If he was ‘mine right now’ in the second track, he’s ‘Never mine’ in the penultimate one and you do start to wonder if this is some sort of bad romance concept album. To make the point, “never” is repeated 17 times in the chorus. But there’s a caveat in the bridge. “Between you and me, I want you back”. I feel a sequel coming on.
Because it’s Sigrid you might expect a spectacular finish but despite its title ‘Dynamite’, co-written by Askjell Solstrans, is the gentlest song on the album as she again ventures into Adele territory and, one might argue, beyond. The final word on her beau is “Don’t know where I am with you”, the opening line, but more notably there is a great deal of clever word play throughout the song, for example, ‘Oh, I wish we had a common view/you see my red as blue’.
This juxtaposition of colours, red and blue, and their meanings, was represented perfectly by the majestic Fiona Apple on her ‘Red, Red, Red’, except that Apple also threw in yellow, for cowardice.

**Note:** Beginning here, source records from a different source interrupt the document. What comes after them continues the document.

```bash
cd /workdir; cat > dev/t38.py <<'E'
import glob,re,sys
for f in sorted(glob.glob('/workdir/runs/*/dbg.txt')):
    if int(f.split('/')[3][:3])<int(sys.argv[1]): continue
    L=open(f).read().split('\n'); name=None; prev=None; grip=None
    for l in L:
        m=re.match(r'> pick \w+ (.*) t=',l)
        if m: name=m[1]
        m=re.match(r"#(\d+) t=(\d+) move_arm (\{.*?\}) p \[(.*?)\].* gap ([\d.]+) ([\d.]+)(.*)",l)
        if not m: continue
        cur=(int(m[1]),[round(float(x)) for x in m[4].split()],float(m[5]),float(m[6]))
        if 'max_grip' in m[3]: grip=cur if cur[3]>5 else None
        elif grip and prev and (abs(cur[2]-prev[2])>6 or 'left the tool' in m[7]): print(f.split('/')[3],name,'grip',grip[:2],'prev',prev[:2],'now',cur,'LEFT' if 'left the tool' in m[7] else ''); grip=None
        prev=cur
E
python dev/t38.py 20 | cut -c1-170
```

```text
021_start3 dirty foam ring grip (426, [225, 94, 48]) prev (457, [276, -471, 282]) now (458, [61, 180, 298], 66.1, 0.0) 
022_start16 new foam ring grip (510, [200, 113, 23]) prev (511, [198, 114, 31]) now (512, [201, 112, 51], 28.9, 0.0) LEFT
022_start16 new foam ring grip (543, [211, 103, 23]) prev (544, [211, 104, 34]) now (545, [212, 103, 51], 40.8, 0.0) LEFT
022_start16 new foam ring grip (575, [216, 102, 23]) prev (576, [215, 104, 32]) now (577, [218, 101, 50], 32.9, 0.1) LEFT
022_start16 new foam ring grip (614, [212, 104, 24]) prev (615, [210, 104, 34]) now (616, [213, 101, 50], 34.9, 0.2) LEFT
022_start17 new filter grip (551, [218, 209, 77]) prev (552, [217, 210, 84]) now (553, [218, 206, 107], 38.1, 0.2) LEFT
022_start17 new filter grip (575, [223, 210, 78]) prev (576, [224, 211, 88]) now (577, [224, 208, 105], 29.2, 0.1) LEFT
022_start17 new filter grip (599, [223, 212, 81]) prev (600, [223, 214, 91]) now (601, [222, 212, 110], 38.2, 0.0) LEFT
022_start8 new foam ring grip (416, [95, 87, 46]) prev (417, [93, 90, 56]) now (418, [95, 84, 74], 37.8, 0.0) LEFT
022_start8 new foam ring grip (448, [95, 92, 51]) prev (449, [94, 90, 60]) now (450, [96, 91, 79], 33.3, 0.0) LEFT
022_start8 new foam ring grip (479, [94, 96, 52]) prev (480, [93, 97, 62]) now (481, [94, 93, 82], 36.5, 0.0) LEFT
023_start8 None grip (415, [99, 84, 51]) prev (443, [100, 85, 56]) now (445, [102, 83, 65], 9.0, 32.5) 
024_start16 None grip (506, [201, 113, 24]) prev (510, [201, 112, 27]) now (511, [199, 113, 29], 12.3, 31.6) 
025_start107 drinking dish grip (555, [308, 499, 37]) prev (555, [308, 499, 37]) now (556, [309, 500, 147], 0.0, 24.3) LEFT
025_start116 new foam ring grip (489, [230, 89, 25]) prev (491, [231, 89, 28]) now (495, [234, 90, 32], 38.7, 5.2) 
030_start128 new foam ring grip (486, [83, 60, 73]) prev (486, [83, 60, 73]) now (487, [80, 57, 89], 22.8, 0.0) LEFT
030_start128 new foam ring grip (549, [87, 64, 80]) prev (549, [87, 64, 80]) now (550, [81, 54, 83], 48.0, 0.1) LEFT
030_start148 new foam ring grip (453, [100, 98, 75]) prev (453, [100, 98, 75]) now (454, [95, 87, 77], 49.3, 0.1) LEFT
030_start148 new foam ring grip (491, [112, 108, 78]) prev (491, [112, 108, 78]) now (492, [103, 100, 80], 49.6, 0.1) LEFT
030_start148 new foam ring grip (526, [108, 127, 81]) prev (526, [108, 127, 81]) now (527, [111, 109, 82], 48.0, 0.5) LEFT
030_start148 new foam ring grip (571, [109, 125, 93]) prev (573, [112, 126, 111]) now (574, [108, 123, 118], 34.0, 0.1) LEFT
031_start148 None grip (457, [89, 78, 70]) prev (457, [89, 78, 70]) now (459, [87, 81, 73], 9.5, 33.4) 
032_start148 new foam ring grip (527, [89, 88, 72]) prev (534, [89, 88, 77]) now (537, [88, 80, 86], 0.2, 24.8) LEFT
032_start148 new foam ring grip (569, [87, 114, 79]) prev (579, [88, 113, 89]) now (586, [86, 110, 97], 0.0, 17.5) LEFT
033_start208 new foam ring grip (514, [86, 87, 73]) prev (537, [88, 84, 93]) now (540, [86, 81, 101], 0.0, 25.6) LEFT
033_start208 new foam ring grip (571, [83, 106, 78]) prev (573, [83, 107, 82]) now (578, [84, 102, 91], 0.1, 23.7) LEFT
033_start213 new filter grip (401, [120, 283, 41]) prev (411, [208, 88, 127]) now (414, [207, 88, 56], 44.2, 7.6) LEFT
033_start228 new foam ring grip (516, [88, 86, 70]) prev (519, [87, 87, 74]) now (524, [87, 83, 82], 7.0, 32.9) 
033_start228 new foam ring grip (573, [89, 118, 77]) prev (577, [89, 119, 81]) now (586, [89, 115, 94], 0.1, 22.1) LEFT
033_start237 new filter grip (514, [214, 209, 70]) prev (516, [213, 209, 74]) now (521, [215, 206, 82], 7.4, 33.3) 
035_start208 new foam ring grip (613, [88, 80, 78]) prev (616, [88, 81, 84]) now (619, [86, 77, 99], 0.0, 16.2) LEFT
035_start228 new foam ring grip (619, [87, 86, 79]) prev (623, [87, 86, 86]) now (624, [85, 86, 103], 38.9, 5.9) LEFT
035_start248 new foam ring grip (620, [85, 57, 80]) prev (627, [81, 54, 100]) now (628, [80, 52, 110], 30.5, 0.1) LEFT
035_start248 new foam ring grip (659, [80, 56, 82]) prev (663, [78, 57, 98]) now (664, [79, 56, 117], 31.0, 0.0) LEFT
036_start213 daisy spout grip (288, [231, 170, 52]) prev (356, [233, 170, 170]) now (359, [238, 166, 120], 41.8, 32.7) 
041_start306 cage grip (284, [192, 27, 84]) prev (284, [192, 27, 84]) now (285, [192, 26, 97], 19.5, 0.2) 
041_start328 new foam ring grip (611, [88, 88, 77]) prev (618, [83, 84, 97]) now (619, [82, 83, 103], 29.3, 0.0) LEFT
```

And “you’re as safe as a mountain/but know that I’m dynamite” correlates with Apple’s “What’s so impressive about a diamond/Except the mining/But it’s dangerous work/Trying to get to you too”.
This is top class writing and delivery from the piano intro to the final lingering note and, hand on heart, not a stylisation I was expecting to hear. With this song alone, which I assume will be a single before long, Sigrid will win many new friends.
In titling the album ‘Sucker Punch’ Sigrid hit the nail on the head. You might think you know her from the singles and their style is evident throughout. But she packs a surprising, unexpected uppercut of her own in the form of compositions that you couldn’t see coming.
On a count of 10, she’s up at eight.
‘Sucker Punch’ will be released on 8th March on Island Records.